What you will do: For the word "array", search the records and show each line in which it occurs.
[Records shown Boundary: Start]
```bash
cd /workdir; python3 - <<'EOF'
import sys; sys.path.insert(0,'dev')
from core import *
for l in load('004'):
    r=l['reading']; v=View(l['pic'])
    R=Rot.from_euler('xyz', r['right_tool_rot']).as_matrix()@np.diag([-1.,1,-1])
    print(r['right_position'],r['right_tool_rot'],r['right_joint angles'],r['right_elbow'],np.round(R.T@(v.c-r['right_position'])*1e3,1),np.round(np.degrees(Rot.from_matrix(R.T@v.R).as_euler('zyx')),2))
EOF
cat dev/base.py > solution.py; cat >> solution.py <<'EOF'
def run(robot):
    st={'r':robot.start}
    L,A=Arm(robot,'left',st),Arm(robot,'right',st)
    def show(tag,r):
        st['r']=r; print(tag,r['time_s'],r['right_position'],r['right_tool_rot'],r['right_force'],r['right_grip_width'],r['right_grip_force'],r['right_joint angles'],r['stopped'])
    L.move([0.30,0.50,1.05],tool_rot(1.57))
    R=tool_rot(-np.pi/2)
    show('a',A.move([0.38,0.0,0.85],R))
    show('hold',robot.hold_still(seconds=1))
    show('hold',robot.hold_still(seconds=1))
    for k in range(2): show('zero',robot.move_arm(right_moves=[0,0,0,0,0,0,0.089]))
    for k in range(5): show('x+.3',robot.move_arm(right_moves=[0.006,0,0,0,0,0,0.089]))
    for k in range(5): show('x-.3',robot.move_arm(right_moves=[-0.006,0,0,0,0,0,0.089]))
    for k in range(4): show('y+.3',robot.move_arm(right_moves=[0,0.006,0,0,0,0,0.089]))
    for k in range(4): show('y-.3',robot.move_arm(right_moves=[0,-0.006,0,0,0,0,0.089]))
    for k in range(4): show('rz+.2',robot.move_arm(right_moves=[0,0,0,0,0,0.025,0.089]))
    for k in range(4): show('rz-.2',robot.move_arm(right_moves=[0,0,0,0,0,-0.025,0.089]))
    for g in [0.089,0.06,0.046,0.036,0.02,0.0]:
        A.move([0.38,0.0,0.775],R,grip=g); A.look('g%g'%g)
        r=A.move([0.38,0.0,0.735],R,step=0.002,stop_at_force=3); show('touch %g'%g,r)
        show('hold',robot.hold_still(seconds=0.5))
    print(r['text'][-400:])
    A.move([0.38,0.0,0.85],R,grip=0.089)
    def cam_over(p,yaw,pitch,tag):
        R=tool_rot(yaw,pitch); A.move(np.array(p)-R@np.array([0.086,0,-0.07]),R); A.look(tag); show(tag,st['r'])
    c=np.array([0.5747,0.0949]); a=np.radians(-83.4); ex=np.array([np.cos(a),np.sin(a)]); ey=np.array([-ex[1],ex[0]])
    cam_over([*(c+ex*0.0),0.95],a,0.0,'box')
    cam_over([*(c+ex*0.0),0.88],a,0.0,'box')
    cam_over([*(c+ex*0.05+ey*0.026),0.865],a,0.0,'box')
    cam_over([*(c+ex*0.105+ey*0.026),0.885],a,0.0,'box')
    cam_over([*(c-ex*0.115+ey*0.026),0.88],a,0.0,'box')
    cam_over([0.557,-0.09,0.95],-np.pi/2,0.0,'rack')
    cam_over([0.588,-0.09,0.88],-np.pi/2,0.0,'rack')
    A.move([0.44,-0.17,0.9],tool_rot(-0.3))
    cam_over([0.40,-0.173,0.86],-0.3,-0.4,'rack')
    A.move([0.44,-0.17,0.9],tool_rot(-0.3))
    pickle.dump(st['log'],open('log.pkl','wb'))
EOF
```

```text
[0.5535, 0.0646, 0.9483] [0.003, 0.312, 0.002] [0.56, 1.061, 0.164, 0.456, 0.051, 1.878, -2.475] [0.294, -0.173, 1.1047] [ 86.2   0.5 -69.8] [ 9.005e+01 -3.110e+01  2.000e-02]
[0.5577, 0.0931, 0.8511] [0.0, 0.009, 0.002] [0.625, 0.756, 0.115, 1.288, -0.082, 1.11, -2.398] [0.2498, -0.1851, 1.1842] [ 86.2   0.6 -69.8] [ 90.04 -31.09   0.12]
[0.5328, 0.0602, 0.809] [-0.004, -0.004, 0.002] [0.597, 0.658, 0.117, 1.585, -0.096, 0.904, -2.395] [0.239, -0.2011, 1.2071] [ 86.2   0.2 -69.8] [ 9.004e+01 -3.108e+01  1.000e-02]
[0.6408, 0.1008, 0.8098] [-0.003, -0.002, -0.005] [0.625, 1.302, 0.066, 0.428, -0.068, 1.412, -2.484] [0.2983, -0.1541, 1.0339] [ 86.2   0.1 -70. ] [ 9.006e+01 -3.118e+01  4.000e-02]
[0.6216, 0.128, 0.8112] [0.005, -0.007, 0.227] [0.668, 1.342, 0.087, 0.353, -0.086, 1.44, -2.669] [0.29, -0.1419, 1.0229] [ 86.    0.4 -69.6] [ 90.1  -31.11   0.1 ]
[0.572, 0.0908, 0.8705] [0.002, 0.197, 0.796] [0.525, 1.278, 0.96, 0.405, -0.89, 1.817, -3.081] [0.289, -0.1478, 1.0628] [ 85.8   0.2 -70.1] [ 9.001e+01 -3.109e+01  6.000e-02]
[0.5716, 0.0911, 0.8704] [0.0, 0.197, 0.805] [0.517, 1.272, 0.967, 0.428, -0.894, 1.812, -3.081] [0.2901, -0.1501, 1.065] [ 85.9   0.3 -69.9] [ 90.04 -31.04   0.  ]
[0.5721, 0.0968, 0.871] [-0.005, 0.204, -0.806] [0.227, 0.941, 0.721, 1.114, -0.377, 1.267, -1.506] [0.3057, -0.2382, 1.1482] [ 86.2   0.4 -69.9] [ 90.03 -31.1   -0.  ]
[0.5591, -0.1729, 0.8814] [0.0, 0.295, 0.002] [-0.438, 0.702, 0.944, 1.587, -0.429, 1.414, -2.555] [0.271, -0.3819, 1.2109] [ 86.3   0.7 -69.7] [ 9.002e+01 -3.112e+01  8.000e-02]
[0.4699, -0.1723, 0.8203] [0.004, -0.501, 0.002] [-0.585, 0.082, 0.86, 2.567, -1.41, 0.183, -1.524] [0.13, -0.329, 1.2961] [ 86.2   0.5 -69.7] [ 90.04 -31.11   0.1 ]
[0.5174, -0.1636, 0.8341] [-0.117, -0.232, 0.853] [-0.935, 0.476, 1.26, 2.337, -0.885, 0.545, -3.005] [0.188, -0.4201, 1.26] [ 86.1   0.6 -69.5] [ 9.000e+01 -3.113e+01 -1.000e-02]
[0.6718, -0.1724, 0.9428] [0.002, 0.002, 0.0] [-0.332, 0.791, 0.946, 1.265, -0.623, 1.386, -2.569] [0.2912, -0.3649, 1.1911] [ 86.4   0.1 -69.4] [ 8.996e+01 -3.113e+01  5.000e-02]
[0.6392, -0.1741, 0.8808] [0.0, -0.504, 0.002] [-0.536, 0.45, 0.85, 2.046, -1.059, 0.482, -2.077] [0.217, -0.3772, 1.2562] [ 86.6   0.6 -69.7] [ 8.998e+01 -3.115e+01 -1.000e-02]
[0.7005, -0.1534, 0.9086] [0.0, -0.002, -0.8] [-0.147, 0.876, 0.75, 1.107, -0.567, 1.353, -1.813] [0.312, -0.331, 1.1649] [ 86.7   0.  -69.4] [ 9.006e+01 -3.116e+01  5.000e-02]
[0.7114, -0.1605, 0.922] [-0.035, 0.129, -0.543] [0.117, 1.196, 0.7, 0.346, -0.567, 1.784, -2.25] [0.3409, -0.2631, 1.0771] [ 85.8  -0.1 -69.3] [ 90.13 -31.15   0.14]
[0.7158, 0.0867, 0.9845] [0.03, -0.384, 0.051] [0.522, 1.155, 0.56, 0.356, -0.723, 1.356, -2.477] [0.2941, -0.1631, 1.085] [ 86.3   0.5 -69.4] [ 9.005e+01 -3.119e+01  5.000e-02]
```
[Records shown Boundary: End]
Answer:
        R=tool_rot(yaw,pitch); A.move(np.array(p)-R@np.array([0.086,0,-0.07]),R); A.look(tag); show(tag,st['r'])
    c=np.array([0.5747,0.0949]); a=np.radians(-83.4); ex=np.array([np.cos(a),np.sin(a)]); ey=np.array([-ex[1],ex[0]])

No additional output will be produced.